Ashley,

Remember that night a few years ago when we went outside and I stripped you in front of your boyfriend and my boyfriend. I was really drunk and thought it was hilarious, you were terrified.  Sorry.

- Liz

Freshman dude at K-Sig party,

Sorry for tricking you into taking a shot of my dip spit.  It was hilarious, but admittedly messed up.  It does look a lot like Yager.

- jerry c

Brandon,

Don’t be pissed at me because your dog cannot hold his liquor!  All I gave him was four whiskey soaked slices of bread, and he proceeds to puke all over your room.  Really, really weak stuff man.  Sorry your dog is a lightweight.  He’s three years old!  That’s 21 in dog years.

- Jay

Brothers,

Sorry I stole the keg from our own party.  I had the after-party in mind, but I was wasted, and it was only 10 o’clock.  I passed out, and woke up on my front lawn at 4 in the morning spooning the keg, and wishing it were a girl.  Story of my life.

- justin v

The girls of Tri-Delta,

Sorry you found me passed out naked in your chapter room.  Really sorry that it was ‘parents weekend’ and you were giving the big tour.

- anonymous

Dear college roommate,
Sorry my ringtone was the polyphonic version on Fallout Boy’s “Sugar We’re Going Down” for an entire year. That must have f*cking sucked.

- lacey

Madeline,

When we hooked up at the end of last semester, that was more of a “goodbye” sex sort of thing, not a “you should terminate your transfer from UVA, re-enroll and be with me” sort of thing.  Sorry, but I really wish you hadn’t re-enrolled.

- anonymous

AJ,

You hug me too much and for too long.  It’s uncomfortable.  Lets just keep it to handshakes dude.

- your friend chad

Dear St.
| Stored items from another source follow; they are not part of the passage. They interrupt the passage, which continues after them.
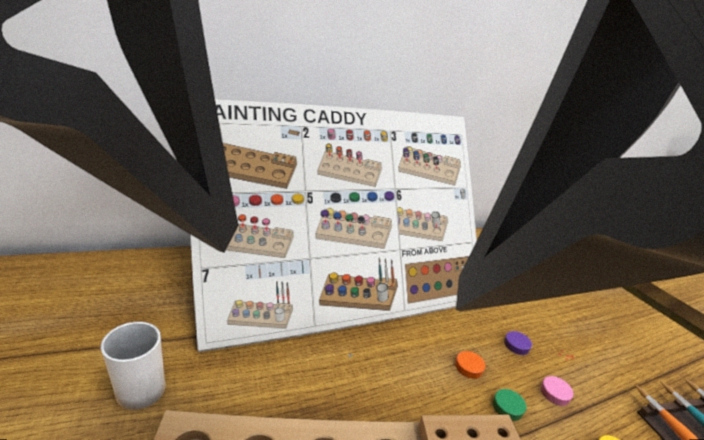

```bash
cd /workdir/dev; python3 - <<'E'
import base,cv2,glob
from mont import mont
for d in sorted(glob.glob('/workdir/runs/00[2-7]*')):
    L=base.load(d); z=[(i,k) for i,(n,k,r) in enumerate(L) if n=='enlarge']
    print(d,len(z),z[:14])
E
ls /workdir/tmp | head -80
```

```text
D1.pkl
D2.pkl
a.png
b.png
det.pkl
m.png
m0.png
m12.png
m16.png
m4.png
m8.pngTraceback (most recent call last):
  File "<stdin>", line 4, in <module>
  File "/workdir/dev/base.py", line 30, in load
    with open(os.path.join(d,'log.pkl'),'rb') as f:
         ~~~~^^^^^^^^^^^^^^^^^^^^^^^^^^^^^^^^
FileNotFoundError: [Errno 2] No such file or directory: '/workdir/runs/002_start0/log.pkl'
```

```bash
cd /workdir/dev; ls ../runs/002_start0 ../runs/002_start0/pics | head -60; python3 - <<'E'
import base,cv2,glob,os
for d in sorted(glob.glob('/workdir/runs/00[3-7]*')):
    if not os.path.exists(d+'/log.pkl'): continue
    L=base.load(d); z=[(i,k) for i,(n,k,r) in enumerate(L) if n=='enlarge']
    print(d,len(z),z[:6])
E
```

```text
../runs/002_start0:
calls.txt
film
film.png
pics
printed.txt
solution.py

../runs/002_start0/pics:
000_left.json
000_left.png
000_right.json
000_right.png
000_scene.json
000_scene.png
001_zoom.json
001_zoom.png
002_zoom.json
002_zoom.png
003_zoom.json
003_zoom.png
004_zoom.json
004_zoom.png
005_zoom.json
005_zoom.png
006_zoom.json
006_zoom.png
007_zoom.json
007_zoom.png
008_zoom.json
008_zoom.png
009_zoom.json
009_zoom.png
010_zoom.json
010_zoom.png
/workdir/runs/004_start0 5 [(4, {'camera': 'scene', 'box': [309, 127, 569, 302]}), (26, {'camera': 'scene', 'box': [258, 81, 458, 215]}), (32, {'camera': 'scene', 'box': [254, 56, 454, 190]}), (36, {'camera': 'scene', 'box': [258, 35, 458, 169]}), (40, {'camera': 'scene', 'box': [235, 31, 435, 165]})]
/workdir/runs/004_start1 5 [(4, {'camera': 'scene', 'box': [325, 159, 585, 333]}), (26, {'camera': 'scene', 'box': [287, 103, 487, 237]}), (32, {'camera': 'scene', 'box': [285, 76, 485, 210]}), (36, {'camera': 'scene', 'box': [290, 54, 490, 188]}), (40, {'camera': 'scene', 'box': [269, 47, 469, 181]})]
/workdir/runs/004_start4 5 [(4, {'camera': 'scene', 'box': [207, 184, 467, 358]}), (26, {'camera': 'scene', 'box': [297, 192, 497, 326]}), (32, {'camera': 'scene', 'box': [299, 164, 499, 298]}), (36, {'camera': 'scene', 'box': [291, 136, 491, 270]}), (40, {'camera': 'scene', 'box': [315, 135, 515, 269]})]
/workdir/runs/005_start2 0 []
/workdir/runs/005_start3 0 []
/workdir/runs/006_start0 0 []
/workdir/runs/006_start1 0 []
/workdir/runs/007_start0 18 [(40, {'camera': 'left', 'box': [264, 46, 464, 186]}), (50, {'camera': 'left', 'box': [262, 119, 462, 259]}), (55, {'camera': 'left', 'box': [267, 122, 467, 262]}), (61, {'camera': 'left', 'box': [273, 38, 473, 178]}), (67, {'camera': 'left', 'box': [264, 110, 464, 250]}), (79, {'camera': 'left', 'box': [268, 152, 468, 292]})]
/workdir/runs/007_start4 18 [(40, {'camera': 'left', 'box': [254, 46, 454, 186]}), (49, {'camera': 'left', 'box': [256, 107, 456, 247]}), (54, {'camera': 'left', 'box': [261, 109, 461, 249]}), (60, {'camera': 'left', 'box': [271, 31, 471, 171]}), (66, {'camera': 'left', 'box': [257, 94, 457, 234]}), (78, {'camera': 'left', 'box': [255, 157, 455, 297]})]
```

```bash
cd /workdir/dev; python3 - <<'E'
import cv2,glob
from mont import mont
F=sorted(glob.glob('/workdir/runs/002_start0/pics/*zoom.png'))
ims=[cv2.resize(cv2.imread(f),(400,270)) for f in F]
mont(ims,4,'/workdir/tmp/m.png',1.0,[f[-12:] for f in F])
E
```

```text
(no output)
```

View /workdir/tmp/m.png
Ed’s boys,
The only trendy boy at this school is the unicycle kid.   That kid rocks.  Sorry to burst your bubble skateboard boy.

- Ingrid

Dear residents of small house in the country outside of Lewisville – Halloween 2005,
If you happened to look outside around 2 am, I am sorry for what you saw.  A giant ladybug having drunk sex with a sexy Gumby on your front lawn is no site for honest church going folks that I imagine you are.  Happy Halloween.  Srsly sorry.

- the Giant Ladybug

Hey Paul,
Sorry I filled your beer bong with KD whiskey and four loco without you knowing it.  I’ve never seen anyone projectile vomit that far, you ought to be proud.

- Trent

Kristin,

Sorry for whatever I said when I was blacked out last night.  You seem pissed.

- James B

I woke up with two slices of pepperoni pizza in my purse.  Im really sorry that I messed up my purse, but I will never apologize for college.